Me pediste una carta de amor
y yo te regalé una caja de bombones,
un cupón de la ONCE, un libro de Sartre
y un rosario de la Virgen de Fátima. Te
reíste sin insistir en lo de la declaración
sentimental, y dejamos pasar el tiempo.
Nos comimos los bombones,
el cupón no salió,
descubrimos que Camus es mejor que Sartre
y que el rosario estaba hecho en China (porque
no se produjo ningún milagro).
Nos enredamos con las palabras,
que en ocasiones es más excitante y agotador
que enredarse entre sábanas, y nos
hicimos expertos chocolateros (todos los días
nos convidábamos hasta descubrir que el belga,
aunque el Nestlé no está mal, es el más apetitoso).

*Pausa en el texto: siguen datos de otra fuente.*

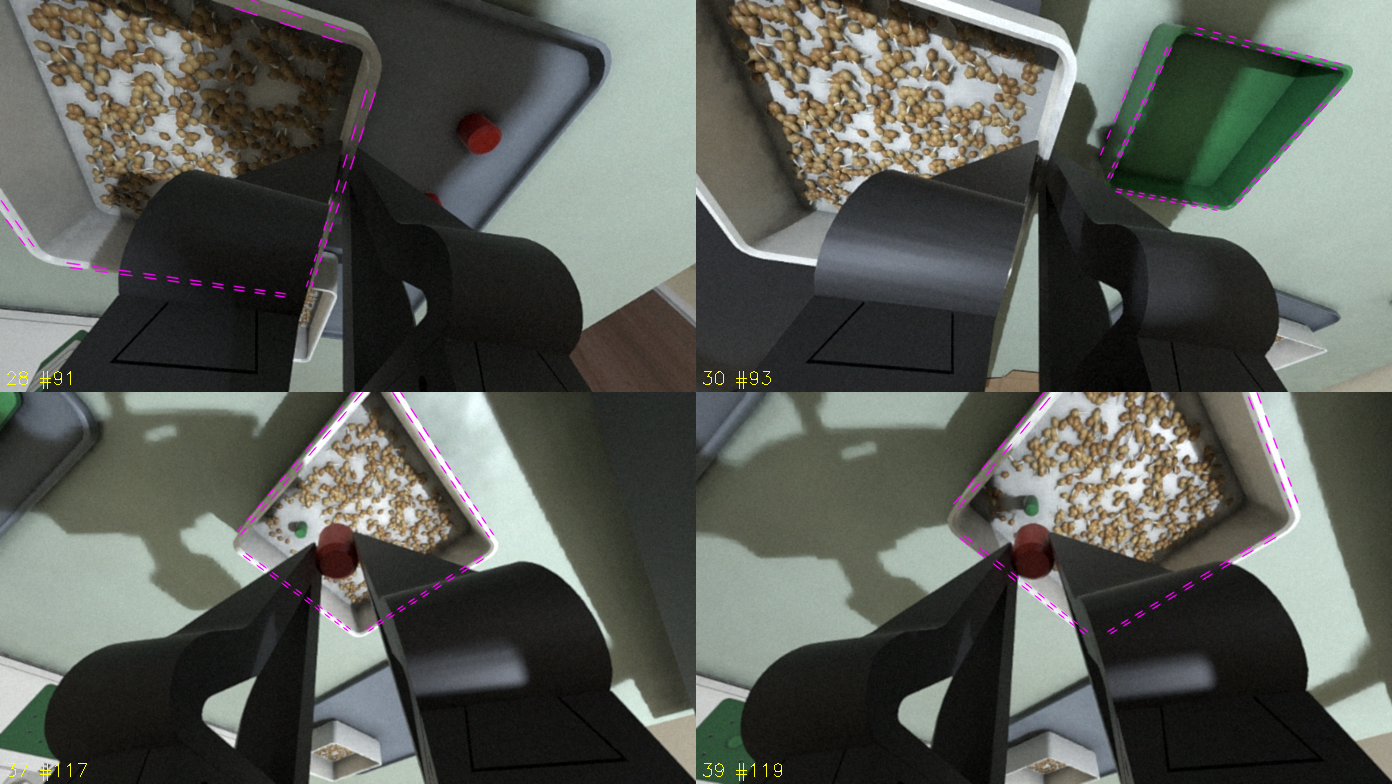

Nos aficionamos a la lotería -bonoloto,
primitiva, nacional, del jueves
y euromillón- hasta quedar casi arruinados.
Leímos, en los parques en cálidos atardeceres,
la obra entera de Kant, Schopenhauer y Dostoievski;
y nos hicimos coleccionistas de amuletos
sagrados de todo tipo y religión.
Vivíamos muy felices, como se dice.
Pero una noche te hallé muy pensativa
y te pregunté -¡tonto de mí!- en qué pensabas.
Una carta de amor, dijiste con media sonrisa,
una carta de amor...
Y yo rápidamente te compré un camión
de bombones belgas, una chocolatera profesional,
una tragaperras (que pusimos en tu salón),
las obras completas de Unamuno y la Larús
en 130 tomos; hasta el brazo incorrupto
de San Saturnino el Casto robé para ti.
Nos sonreímos una vez más, y continuamos
nuestra particular historia de amor.
Con lo fácil que hubiese sido decirnos
cuánto nos queremos y habernos metido
en un fotomatón para amarnos hasta fundirlo.